Судебный пристав поднялся, заставил Жанну сесть и, взяв в руки бумагу с текстом отречения, громко зачитал его обвиняемой; окончив чтение, он протянул бумагу девушке и крикнул ей: «Отрекись!»
— Увы! — вздохнула Жанна. — Я не понимаю, что вы имеете в виду, приказывая мне отречься.
— Так объясните ей, что это означает, — крикнул епископ, — и давайте поторопимся!
Судебный пристав приблизился к Жанне; это был человек, на которого возлагалась обязанность сопровождать преступников в суд, в тюрьму и на эшафот, но даже он при виде чистосердечия и смирения девушки ощутил, что его охватило глубокое сочувствие к ней. Он посоветовал ей в вопросе об отречении положиться на Вселенскую церковь.
Жанна встала и произнесла негромко, но твердо:
— Я полагаюсь на Вселенскую церковь, чтобы знать, следует мне отречься или нет.
— Отрекайся без всяких условий, отрекайся немедленно, — воскликнул Гильом Эрар, — или, клянусь Царем Небесным, этот день станет твоим последним днем и еще до наступления ночи ты будешь сожжена!
При этой угрозе Жанна побледнела и вздрогнула, и все увидели, как две крупные слезы скатились по ее щекам: ее силы были на исходе, героиня уступала место женщине.
— Хорошо! — воскликнула она, разражаясь рыданиями. — Я заявляю, что во всем полагаюсь на моих судей и на нашу святую мать — святую Церковь.

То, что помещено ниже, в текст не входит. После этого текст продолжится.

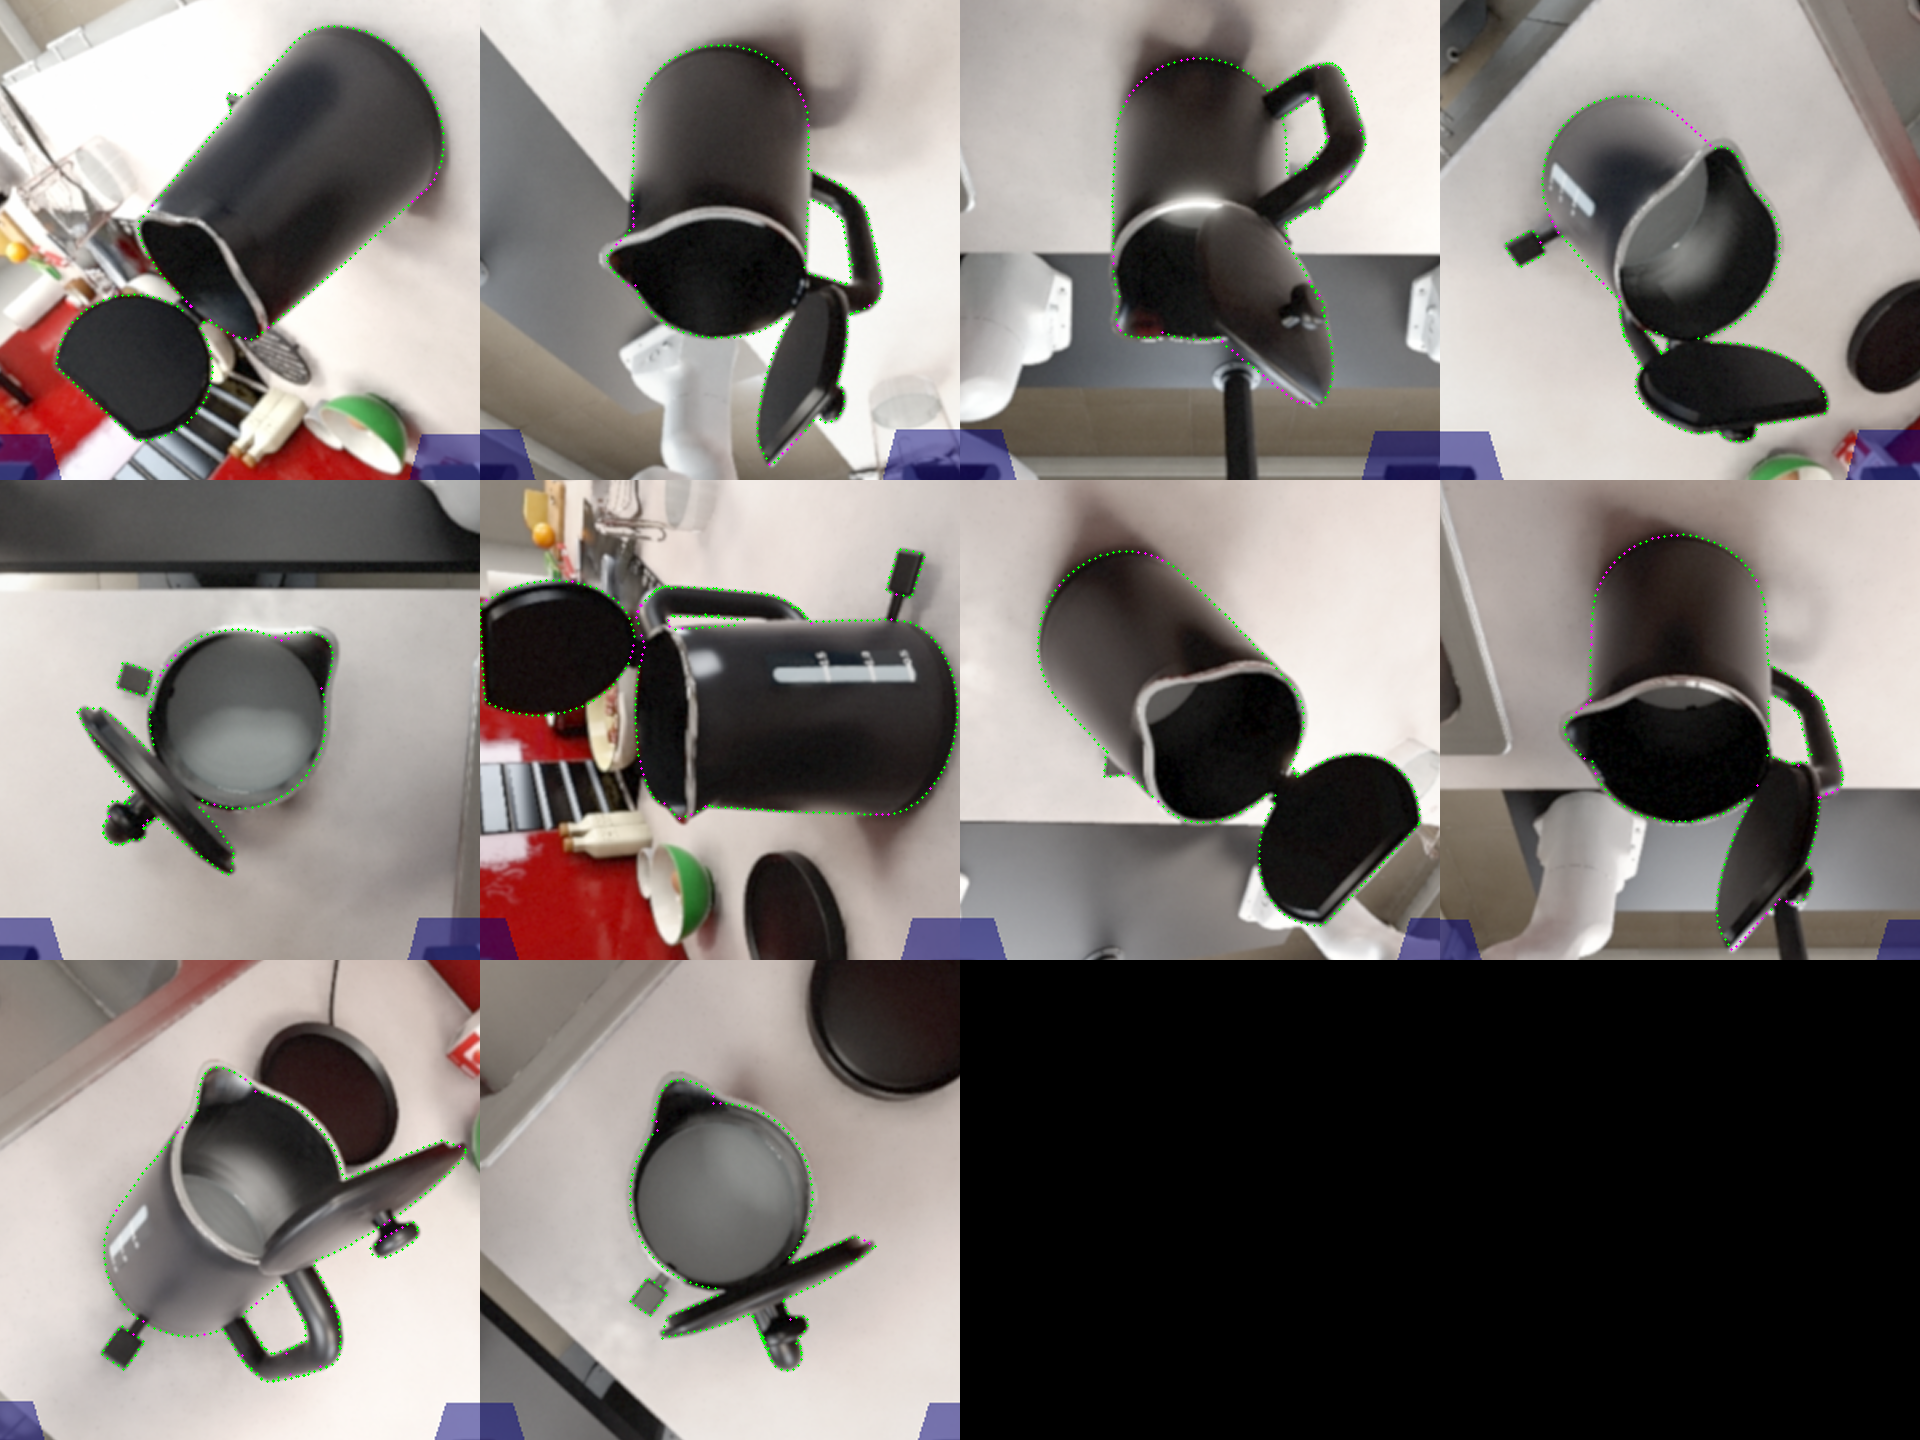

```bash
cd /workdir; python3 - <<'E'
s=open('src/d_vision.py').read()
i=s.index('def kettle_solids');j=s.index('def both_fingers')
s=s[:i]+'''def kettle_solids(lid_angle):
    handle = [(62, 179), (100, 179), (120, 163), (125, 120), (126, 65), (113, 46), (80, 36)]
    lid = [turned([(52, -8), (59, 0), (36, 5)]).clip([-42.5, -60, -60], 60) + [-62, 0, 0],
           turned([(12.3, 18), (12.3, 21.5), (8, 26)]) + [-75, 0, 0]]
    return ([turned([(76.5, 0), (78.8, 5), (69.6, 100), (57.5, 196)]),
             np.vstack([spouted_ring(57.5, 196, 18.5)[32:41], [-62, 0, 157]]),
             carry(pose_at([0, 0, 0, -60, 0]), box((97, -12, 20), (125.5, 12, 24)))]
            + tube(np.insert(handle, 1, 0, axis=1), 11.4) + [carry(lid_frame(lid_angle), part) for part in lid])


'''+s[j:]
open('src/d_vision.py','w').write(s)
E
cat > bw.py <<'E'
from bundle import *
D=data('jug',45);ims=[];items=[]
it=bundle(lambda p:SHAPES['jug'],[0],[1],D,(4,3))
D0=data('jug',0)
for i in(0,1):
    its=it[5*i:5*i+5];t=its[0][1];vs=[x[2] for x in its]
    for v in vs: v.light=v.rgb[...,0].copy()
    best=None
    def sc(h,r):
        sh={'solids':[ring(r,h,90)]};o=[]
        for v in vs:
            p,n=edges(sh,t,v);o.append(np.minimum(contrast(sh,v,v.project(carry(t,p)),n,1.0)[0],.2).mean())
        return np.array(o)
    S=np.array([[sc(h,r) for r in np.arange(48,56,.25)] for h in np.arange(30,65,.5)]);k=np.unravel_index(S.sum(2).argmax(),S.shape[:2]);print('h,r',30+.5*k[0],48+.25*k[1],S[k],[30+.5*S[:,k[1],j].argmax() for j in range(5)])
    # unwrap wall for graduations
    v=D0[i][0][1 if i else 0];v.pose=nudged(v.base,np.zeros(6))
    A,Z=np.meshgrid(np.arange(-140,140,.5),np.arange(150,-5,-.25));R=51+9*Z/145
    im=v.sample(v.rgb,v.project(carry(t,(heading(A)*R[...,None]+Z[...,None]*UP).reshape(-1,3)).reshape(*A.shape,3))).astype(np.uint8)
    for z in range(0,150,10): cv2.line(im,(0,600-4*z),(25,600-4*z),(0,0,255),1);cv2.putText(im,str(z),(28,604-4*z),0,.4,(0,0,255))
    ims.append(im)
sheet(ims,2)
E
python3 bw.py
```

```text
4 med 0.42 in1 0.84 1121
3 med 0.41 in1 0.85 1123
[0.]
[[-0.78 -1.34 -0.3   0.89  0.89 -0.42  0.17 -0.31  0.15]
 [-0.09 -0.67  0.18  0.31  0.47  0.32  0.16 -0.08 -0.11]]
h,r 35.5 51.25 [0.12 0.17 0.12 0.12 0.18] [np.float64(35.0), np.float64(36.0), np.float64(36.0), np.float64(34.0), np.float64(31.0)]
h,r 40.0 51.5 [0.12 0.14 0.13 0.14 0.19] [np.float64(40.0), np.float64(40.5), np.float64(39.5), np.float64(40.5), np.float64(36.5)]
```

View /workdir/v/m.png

— Тогда подписывай, — произнес Гильом Эрар, показывая ей бумагу, которую он взял из рук Лорана Калло, секретаря английского короля.
— Что это? — спросила девушка.
— Это акт об отречении, который тебе только что зачитали и в котором ты обещаешь не носить больше оружия, отрастить волосы и не надевать мужскую одежду.
— Но, — нерешительно заметила Жанна, — текст, который мне только что зачитали, по-моему, был намного короче этого.
— Нет, это он же, — заявил Гильом Эрар и, вложив в руку Жанны перо и опустив ее руку на бумагу, приказал: — Подписывай, подписывай немедленно, а не то ...
И он подозвал палача, который, заставив свою лошадь податься назад, подогнал повозку к самому помосту.
— Увы! — промолвила Жанна д’Арк. — Бог свидетель, что я здесь одна против вас всех, и если вы меня обманываете, то это очень подло.
С этими словами она подняла глаза к небу, словно спрашивая последнего совета у Бога. Затем, опустив голову на грудь, она с глубоким вздохом поставила на бумаге крест. Как мы помним, это была единственная подпись, которую она умела ставить.
Однако это отречение, покрывавшее Жанну позором, так как она признавалась в том, что все, что она делала, было совершено вопреки наставлению и воле Бога и по наущению нечистой силы, ибо, как верно заметила девушка, на самом деле ей дали подписать бумагу, отличавшуюся от той, что была зачитана ей вслух, это отречение, повторяю, сохраняло ей жизнь, ведь в ответе на записку епископа Бове говорилось, что если обвиняемая отречется от своих заблуждений, отрастит волосы и вновь станет носить женские одежды, то в отношении нее надо будет возвать к милосердию судей. В ту минуту, когда Жанна подписала отречение, в толпе поднялся сильный шум: это были радостные крики французов, видевших Жанну спасенной, и угрожающие крики англичан, видевших, что она избежала смерти.